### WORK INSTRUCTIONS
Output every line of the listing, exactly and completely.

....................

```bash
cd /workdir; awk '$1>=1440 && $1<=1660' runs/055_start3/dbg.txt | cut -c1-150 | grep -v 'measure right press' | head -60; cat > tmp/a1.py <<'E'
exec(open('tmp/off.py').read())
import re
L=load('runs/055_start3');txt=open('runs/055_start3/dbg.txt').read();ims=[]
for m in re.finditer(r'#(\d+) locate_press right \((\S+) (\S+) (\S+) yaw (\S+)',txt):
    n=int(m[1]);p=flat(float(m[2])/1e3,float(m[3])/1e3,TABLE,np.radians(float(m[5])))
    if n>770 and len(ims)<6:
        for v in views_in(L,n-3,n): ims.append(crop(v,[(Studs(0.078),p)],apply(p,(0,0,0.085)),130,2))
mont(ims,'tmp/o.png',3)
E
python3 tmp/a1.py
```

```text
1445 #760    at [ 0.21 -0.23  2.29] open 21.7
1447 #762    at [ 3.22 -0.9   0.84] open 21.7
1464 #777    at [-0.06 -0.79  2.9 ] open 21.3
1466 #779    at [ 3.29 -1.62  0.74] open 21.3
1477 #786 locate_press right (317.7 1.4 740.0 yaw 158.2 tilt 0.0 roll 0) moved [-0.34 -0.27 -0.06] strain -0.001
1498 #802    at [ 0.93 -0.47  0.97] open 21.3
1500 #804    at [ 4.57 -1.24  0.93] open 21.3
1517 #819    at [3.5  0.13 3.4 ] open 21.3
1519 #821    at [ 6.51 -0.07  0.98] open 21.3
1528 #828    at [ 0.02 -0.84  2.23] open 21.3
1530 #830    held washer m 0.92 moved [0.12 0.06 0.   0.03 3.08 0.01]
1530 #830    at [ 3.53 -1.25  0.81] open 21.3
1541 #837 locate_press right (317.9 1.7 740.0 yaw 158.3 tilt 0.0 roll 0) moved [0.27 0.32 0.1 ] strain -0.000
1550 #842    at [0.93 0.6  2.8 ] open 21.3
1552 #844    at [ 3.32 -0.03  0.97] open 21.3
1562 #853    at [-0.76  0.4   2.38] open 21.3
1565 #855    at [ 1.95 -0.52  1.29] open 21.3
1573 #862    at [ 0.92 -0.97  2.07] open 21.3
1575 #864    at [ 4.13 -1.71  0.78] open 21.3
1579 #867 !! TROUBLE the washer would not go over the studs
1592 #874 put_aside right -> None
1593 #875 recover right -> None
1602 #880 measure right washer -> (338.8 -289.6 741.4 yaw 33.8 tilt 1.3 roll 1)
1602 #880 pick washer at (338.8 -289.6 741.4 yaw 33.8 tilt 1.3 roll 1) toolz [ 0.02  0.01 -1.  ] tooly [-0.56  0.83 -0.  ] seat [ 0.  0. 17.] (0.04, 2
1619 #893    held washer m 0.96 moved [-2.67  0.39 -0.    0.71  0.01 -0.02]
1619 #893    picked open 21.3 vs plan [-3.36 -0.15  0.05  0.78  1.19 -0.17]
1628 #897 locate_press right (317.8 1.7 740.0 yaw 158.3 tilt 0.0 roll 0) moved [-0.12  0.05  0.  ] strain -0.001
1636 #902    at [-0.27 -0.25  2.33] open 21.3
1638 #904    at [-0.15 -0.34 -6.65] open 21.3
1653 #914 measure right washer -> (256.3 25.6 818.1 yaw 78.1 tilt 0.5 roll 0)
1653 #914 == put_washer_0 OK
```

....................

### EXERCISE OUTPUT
```bash
cd /workdir; awk '$1>=1440 && $1<=1660' runs/055_start3/dbg.txt | cut -c1-150 | grep -v 'measure right press' | head -60; cat > tmp/a1.py <<'E'
exec(open('tmp/off.py').read())
import re
L=load('runs/055_start3');txt=open('runs/055_start3/dbg.txt').read();ims=[]
for m in re.finditer(r'#(\d+) locate_press right \((\S+) (\S+) (\S+) yaw (\S+)',txt):
    n=int(m[1]);p=flat(float(m[2])/1e3,float(m[3])/1e3,TABLE,np.radians(float(m[5])))
    if n>770 and len(ims)<6:
        for v in views_in(L,n-3,n): ims.append(crop(v,[(Studs(0.078),p)],apply(p,(0,0,0.085)),130,2))
mont(ims,'tmp/o.png',3)
E
python3 tmp/a1.py
```

```text
1445 #760    at [ 0.21 -0.23  2.29] open 21.7
1447 #762    at [ 3.22 -0.9   0.84] open 21.7
1464 #777    at [-0.06 -0.79  2.9 ] open 21.3
1466 #779    at [ 3.29 -1.62  0.74] open 21.3
1477 #786 locate_press right (317.7 1.4 740.0 yaw 158.2 tilt 0.0 roll 0) moved [-0.34 -0.27 -0.06] strain -0.001
1498 #802    at [ 0.93 -0.47  0.97] open 21.3
1500 #804    at [ 4.57 -1.24  0.93] open 21.3
1517 #819    at [3.5  0.13 3.4 ] open 21.3
1519 #821    at [ 6.51 -0.07  0.98] open 21.3
1528 #828    at [ 0.02 -0.84  2.23] open 21.3
1530 #830    held washer m 0.92 moved [0.12 0.06 0.   0.03 3.08 0.01]
1530 #830    at [ 3.53 -1.25  0.81] open 21.3
1541 #837 locate_press right (317.9 1.7 740.0 yaw 158.3 tilt 0.0 roll 0) moved [0.27 0.32 0.1 ] strain -0.000
1550 #842    at [0.93 0.6  2.8 ] open 21.3
1552 #844    at [ 3.32 -0.03  0.97] open 21.3
1562 #853    at [-0.76  0.4   2.38] open 21.3
1565 #855    at [ 1.95 -0.52  1.29] open 21.3
1573 #862    at [ 0.92 -0.97  2.07] open 21.3
1575 #864    at [ 4.13 -1.71  0.78] open 21.3
1579 #867 !! TROUBLE the washer would not go over the studs
1592 #874 put_aside right -> None
1593 #875 recover right -> None
1602 #880 measure right washer -> (338.8 -289.6 741.4 yaw 33.8 tilt 1.3 roll 1)
1602 #880 pick washer at (338.8 -289.6 741.4 yaw 33.8 tilt 1.3 roll 1) toolz [ 0.02  0.01 -1.  ] tooly [-0.56  0.83 -0.  ] seat [ 0.  0. 17.] (0.04, 2
1619 #893    held washer m 0.96 moved [-2.67  0.39 -0.    0.71  0.01 -0.02]
1619 #893    picked open 21.3 vs plan [-3.36 -0.15  0.05  0.78  1.19 -0.17]
1628 #897 locate_press right (317.8 1.7 740.0 yaw 158.3 tilt 0.0 roll 0) moved [-0.12  0.05  0.  ] strain -0.001
1636 #902    at [-0.27 -0.25  2.33] open 21.3
1638 #904    at [-0.15 -0.34 -6.65] open 21.3
1653 #914 measure right washer -> (256.3 25.6 818.1 yaw 78.1 tilt 0.5 roll 0)
1653 #914 == put_washer_0 OK
```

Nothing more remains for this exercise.